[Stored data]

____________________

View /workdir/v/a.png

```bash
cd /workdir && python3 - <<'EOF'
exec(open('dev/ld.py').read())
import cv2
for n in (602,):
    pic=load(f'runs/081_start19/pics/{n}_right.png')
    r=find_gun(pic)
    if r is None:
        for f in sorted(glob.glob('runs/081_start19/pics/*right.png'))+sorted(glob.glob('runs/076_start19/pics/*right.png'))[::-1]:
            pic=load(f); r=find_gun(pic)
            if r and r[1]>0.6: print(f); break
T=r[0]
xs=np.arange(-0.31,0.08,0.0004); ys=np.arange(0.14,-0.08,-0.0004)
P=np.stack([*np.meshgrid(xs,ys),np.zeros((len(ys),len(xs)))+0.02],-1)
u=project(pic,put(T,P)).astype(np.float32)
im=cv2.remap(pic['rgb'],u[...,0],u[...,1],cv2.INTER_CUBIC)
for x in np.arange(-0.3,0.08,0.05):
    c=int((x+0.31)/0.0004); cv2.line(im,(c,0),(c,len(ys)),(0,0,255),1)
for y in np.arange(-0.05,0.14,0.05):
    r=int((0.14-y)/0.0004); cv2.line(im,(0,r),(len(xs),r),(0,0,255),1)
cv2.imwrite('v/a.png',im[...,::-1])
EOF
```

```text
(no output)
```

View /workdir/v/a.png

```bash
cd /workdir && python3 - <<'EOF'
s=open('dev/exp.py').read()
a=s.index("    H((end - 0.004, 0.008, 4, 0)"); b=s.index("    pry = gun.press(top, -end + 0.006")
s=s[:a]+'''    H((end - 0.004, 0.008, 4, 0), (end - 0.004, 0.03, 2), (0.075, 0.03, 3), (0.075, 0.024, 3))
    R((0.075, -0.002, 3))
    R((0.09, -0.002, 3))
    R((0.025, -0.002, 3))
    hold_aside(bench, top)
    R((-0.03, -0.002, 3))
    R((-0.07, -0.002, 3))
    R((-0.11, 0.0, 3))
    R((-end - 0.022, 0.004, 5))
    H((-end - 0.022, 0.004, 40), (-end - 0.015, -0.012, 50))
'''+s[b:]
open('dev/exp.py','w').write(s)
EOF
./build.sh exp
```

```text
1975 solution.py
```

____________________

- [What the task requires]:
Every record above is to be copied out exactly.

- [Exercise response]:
View /workdir/v/a.png

```bash
cd /workdir && python3 - <<'EOF'
exec(open('dev/ld.py').read())
import cv2
for n in (602,):
    pic=load(f'runs/081_start19/pics/{n}_right.png')
    r=find_gun(pic)
    if r is None:
        for f in sorted(glob.glob('runs/081_start19/pics/*right.png'))+sorted(glob.glob('runs/076_start19/pics/*right.png'))[::-1]:
            pic=load(f); r=find_gun(pic)
            if r and r[1]>0.6: print(f); break
T=r[0]
xs=np.arange(-0.31,0.08,0.0004); ys=np.arange(0.14,-0.08,-0.0004)
P=np.stack([*np.meshgrid(xs,ys),np.zeros((len(ys),len(xs)))+0.02],-1)
u=project(pic,put(T,P)).astype(np.float32)
im=cv2.remap(pic['rgb'],u[...,0],u[...,1],cv2.INTER_CUBIC)
for x in np.arange(-0.3,0.08,0.05):
    c=int((x+0.31)/0.0004); cv2.line(im,(c,0),(c,len(ys)),(0,0,255),1)
for y in np.arange(-0.05,0.14,0.05):
    r=int((0.14-y)/0.0004); cv2.line(im,(0,r),(len(xs),r),(0,0,255),1)
cv2.imwrite('v/a.png',im[...,::-1])
EOF
```

```text
(no output)
```

View /workdir/v/a.png

```bash
cd /workdir && python3 - <<'EOF'
s=open('dev/exp.py').read()
a=s.index("    H((end - 0.004, 0.008, 4, 0)"); b=s.index("    pry = gun.press(top, -end + 0.006")
s=s[:a]+'''    H((end - 0.004, 0.008, 4, 0), (end - 0.004, 0.03, 2), (0.075, 0.03, 3), (0.075, 0.024, 3))
    R((0.075, -0.002, 3))
    R((0.09, -0.002, 3))
    R((0.025, -0.002, 3))
    hold_aside(bench, top)
    R((-0.03, -0.002, 3))
    R((-0.07, -0.002, 3))
    R((-0.11, 0.0, 3))
    R((-end - 0.022, 0.004, 5))
    H((-end - 0.022, 0.004, 40), (-end - 0.015, -0.012, 50))
'''+s[b:]
open('dev/exp.py','w').write(s)
EOF
./build.sh exp
```

```text
1975 solution.py
```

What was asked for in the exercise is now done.